The Court of Appeal of the State of California, Fourth Appellate District, recently handed a potentially significant website accessibility win to the business community under the Unruh Civil Rights Act (Unruh Act) when it upheld a jury verdict in Thurston v. Omni Hotels Mgmt. Corp. (Cal. Ct. App. Sept. 23, 2021), finding that the blind user of a hotel’s website reservation mechanism lacked a “bona fide intent” to make a hotel reservation. Paired with the Eleventh Circuit Court of Appeals’ opinion in Gil v. Winn-Dixie Stores, Inc., this recent decision may signal the rumblings of growing judicial resistance to the overwhelming number of website accessibility claims.

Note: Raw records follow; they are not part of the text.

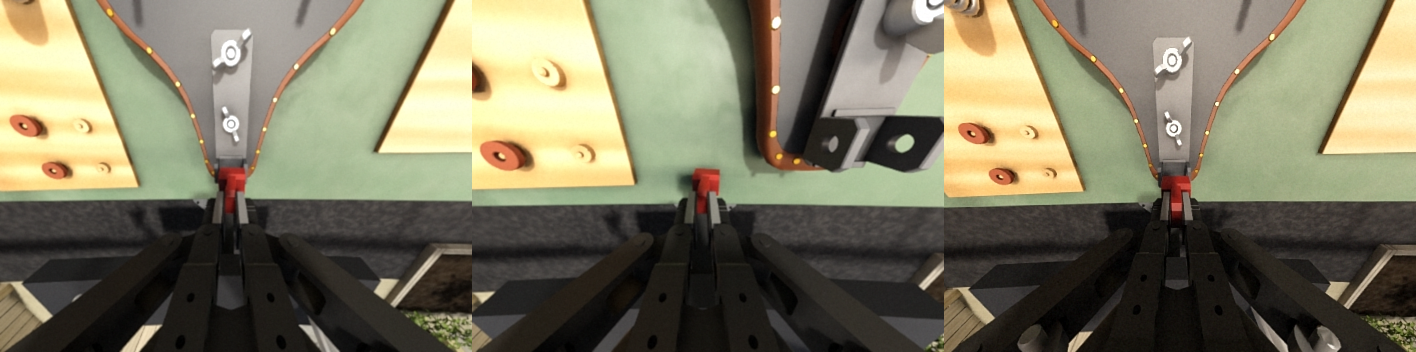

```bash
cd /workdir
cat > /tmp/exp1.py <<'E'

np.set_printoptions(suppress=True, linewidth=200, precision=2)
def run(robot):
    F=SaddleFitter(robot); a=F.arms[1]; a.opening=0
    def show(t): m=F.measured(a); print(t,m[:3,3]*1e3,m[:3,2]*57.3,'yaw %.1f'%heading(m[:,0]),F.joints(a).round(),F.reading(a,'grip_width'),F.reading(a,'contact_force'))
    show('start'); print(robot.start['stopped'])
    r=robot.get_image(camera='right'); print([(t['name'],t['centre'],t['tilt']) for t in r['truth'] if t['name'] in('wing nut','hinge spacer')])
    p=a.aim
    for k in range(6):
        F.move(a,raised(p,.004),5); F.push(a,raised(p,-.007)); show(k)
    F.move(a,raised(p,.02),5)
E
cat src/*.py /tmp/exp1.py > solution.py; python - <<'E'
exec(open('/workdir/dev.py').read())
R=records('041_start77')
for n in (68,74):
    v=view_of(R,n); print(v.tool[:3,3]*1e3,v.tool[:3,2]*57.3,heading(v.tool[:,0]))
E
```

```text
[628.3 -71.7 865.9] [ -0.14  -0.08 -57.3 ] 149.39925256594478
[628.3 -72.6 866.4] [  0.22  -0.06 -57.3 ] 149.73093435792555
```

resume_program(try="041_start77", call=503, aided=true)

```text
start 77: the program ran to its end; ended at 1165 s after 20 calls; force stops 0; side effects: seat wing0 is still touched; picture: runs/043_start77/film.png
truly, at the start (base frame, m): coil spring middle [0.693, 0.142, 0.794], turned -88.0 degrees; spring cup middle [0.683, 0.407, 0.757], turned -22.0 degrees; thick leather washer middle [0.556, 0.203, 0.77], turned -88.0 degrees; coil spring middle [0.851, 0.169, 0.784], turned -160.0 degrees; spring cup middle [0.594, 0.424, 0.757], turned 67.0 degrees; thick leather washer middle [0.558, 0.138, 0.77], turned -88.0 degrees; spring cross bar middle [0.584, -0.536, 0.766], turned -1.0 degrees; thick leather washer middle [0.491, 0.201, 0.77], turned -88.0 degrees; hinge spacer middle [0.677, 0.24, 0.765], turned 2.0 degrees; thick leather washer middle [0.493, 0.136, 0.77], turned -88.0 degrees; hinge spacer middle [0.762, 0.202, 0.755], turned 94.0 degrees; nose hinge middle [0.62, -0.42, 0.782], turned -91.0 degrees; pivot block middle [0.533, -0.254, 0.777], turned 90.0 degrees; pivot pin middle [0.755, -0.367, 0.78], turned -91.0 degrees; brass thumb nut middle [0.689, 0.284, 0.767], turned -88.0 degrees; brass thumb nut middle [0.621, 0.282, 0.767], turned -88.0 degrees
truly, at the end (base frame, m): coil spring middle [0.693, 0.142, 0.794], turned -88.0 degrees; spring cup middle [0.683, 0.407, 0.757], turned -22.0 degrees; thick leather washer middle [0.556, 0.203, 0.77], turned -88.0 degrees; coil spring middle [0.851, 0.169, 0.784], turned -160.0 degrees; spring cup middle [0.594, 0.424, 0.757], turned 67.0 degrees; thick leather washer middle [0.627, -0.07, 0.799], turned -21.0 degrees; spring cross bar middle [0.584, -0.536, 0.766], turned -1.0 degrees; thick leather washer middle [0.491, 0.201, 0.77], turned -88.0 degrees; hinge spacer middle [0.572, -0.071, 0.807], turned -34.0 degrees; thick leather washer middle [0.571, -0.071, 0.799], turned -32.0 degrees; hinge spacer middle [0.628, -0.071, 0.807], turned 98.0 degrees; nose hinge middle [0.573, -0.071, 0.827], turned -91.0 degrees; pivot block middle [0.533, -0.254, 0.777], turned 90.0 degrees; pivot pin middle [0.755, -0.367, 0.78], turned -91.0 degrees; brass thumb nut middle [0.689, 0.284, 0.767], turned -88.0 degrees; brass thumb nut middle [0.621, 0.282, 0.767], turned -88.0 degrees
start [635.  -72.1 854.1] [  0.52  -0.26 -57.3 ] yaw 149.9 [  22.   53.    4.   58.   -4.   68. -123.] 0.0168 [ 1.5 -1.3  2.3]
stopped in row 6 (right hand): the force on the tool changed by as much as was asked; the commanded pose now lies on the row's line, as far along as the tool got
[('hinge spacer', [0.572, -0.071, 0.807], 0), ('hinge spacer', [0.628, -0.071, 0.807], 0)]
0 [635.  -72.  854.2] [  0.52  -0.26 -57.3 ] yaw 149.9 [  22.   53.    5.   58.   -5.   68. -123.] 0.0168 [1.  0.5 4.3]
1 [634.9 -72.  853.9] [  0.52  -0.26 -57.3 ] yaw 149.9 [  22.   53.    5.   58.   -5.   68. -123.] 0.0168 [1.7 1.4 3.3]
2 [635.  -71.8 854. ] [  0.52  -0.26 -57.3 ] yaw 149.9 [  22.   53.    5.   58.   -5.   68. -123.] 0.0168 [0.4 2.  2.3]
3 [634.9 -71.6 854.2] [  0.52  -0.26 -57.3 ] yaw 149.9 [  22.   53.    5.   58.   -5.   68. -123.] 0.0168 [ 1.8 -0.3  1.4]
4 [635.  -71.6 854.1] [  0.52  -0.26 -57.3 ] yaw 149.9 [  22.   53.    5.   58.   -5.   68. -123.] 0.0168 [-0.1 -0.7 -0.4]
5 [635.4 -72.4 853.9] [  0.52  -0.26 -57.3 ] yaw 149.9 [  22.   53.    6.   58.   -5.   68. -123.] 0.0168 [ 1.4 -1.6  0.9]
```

The Court of Appeal’s decision rests firmly on a 2019 Supreme Court of California decision (White), often cited by the plaintiffs’ bar for the proposition that one need not be a paying customer to have standing to make a challenge under the Unruh Act. While announcing that potentially expansive standing principle, the White court also held that “a plaintiff cannot sue for discrimination in the abstract, but must actually suffer the discriminatory conduct.” As to online businesses, the court held that an Unruh Act claimant must present sufficient evidence to overcome the online defendant’s argument that he or she “did not actually possess a bona fide intent to sign up for or use its services.”  Because the White case was decided on a challenge to the pleadings, accepted as true, the court held that the plaintiff had standing to proceed.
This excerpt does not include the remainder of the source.